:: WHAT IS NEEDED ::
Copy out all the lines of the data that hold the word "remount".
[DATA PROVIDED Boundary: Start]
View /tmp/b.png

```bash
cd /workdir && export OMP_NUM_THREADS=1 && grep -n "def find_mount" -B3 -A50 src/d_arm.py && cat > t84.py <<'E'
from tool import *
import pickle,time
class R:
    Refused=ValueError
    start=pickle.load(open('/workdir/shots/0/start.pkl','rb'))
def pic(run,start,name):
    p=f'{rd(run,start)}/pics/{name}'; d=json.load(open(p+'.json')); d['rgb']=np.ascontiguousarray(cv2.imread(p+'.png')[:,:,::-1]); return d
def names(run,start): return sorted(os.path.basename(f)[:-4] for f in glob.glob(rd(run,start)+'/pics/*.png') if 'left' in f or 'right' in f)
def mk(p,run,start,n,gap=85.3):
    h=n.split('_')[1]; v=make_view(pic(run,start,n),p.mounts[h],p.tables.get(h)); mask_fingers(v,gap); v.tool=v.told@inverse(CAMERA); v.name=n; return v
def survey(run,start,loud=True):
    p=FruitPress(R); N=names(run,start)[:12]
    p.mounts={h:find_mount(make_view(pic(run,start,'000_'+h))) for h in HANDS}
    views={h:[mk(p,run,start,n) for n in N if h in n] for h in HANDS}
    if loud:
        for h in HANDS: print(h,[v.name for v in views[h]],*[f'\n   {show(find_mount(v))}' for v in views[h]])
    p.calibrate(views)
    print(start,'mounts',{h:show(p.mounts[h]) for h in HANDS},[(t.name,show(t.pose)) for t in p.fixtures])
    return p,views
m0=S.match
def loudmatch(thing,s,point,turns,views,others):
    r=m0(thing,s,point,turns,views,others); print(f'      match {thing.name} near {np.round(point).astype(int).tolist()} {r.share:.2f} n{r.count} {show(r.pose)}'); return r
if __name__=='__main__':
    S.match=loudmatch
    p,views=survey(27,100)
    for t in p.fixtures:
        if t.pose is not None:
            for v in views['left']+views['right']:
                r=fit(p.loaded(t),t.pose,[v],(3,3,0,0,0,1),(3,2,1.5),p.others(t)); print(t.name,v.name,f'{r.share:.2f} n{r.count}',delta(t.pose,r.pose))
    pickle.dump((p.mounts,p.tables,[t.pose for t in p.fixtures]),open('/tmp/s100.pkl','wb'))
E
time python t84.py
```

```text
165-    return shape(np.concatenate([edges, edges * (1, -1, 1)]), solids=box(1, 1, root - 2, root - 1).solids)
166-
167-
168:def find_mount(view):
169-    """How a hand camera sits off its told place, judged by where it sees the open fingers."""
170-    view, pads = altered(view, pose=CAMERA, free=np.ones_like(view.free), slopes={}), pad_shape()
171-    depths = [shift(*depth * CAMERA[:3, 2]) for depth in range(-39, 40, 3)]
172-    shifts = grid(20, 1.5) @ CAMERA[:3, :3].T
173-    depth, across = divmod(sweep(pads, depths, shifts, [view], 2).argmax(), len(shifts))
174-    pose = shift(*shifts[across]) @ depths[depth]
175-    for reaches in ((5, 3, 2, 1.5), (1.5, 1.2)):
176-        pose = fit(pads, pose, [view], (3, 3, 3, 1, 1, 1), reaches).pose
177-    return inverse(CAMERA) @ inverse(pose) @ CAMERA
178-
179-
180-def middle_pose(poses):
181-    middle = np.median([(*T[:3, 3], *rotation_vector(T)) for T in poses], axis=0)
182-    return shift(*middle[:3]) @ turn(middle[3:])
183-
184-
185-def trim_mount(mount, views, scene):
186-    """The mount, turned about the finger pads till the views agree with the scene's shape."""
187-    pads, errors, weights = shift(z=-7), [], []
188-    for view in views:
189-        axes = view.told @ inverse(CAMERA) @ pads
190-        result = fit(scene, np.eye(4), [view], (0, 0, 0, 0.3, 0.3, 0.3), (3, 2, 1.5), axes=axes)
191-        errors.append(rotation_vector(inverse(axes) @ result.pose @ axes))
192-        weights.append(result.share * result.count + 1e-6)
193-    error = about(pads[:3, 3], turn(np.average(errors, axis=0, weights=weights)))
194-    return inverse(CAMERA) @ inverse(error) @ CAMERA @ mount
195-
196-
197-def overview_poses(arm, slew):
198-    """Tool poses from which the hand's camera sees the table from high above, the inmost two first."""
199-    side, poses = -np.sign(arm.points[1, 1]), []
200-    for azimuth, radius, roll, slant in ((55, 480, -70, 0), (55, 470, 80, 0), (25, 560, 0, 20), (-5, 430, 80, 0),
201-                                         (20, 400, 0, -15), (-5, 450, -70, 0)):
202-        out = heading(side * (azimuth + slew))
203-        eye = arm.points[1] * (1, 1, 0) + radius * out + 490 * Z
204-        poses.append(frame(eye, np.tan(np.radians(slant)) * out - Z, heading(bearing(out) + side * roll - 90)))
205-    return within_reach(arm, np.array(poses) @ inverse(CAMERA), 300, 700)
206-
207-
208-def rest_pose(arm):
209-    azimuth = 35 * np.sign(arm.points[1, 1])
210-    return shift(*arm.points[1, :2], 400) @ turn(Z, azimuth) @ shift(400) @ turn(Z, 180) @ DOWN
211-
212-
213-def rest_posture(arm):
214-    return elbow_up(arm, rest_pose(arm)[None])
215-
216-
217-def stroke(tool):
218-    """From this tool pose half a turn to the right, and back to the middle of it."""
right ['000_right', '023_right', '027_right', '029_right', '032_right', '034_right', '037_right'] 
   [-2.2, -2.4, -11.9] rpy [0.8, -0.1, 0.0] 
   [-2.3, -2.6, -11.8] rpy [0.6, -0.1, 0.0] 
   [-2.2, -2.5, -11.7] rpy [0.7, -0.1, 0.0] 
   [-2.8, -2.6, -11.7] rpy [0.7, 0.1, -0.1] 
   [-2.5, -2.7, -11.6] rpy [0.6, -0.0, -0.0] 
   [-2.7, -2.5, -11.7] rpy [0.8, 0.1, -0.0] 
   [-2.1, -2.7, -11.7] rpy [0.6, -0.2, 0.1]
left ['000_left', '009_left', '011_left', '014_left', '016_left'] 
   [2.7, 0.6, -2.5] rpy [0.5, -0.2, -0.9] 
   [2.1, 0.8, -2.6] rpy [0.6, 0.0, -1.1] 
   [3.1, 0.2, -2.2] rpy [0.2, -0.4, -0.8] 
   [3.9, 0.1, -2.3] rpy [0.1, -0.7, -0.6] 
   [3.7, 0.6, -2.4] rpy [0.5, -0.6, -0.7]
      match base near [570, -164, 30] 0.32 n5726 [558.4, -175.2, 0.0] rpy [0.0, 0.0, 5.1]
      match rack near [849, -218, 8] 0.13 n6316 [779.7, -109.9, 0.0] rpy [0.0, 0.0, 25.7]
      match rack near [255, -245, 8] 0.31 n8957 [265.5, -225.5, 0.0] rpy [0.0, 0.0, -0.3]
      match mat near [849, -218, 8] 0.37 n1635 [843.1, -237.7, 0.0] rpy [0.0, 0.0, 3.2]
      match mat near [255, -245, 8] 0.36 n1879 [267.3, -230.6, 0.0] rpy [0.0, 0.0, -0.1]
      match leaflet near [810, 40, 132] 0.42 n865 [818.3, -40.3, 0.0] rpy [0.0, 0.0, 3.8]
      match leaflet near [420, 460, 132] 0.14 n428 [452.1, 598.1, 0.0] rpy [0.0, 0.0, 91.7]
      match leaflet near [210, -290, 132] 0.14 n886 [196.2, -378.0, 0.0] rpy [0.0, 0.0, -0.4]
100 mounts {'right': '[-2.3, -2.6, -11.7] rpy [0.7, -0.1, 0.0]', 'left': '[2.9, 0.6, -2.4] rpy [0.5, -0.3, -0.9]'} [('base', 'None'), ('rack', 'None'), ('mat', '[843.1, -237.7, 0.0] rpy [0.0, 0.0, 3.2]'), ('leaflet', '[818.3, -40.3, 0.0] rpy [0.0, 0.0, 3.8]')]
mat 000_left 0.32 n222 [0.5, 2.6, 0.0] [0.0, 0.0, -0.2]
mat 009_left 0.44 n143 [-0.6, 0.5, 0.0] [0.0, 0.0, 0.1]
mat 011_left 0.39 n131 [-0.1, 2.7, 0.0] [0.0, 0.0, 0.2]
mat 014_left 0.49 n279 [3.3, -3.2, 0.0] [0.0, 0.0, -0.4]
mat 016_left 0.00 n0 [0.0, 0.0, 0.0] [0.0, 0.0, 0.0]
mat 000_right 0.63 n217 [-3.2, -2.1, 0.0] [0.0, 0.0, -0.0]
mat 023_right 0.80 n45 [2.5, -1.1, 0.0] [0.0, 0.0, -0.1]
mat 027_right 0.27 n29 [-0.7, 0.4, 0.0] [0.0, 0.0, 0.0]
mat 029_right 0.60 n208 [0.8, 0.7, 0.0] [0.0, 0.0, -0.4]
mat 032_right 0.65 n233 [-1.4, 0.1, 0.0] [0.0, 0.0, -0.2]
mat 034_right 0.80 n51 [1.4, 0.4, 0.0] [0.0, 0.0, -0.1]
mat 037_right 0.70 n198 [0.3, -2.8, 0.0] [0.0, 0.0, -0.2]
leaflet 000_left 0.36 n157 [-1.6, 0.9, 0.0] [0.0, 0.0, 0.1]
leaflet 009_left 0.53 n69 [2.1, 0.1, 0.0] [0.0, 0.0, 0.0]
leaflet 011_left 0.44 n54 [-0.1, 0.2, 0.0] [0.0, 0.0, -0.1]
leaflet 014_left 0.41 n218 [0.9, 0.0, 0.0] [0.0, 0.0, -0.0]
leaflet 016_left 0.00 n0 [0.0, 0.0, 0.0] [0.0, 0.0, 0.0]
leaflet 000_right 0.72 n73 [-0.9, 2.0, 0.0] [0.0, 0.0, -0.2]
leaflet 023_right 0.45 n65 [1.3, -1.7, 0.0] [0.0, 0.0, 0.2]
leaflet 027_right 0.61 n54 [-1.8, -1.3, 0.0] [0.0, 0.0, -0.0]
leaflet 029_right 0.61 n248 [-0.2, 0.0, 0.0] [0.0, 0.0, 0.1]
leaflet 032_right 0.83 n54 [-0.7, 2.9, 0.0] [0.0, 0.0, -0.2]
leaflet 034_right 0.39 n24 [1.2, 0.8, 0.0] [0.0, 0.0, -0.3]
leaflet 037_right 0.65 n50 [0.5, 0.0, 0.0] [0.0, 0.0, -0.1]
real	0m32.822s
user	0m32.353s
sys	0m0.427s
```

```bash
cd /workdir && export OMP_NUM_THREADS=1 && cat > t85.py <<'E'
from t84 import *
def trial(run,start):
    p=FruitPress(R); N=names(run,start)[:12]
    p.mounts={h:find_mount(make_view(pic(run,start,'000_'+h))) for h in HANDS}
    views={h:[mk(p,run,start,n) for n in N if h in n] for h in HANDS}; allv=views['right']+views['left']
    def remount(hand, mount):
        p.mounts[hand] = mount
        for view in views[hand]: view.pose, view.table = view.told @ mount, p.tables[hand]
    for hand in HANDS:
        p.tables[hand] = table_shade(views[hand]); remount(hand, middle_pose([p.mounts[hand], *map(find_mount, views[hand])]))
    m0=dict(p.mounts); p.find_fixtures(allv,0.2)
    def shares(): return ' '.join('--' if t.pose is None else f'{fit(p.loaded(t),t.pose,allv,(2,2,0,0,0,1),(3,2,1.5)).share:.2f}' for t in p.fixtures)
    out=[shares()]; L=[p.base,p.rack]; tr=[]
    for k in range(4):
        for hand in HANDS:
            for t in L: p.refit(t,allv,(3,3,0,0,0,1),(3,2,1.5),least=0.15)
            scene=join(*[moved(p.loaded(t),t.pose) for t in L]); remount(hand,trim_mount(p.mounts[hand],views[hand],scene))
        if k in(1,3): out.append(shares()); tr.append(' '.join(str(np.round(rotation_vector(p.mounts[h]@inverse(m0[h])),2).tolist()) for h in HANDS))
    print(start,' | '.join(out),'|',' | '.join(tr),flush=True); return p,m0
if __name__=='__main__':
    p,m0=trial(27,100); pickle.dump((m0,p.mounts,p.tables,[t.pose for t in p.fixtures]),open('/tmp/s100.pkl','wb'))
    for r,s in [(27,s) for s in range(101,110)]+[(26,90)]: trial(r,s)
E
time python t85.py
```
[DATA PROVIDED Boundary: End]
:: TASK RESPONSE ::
    def remount(hand, mount):
        p.tables[hand] = table_shade(views[hand]); remount(hand, middle_pose([p.mounts[hand], *map(find_mount, views[hand])]))
            scene=join(*[moved(p.loaded(t),t.pose) for t in L]); remount(hand,trim_mount(p.mounts[hand],views[hand],scene))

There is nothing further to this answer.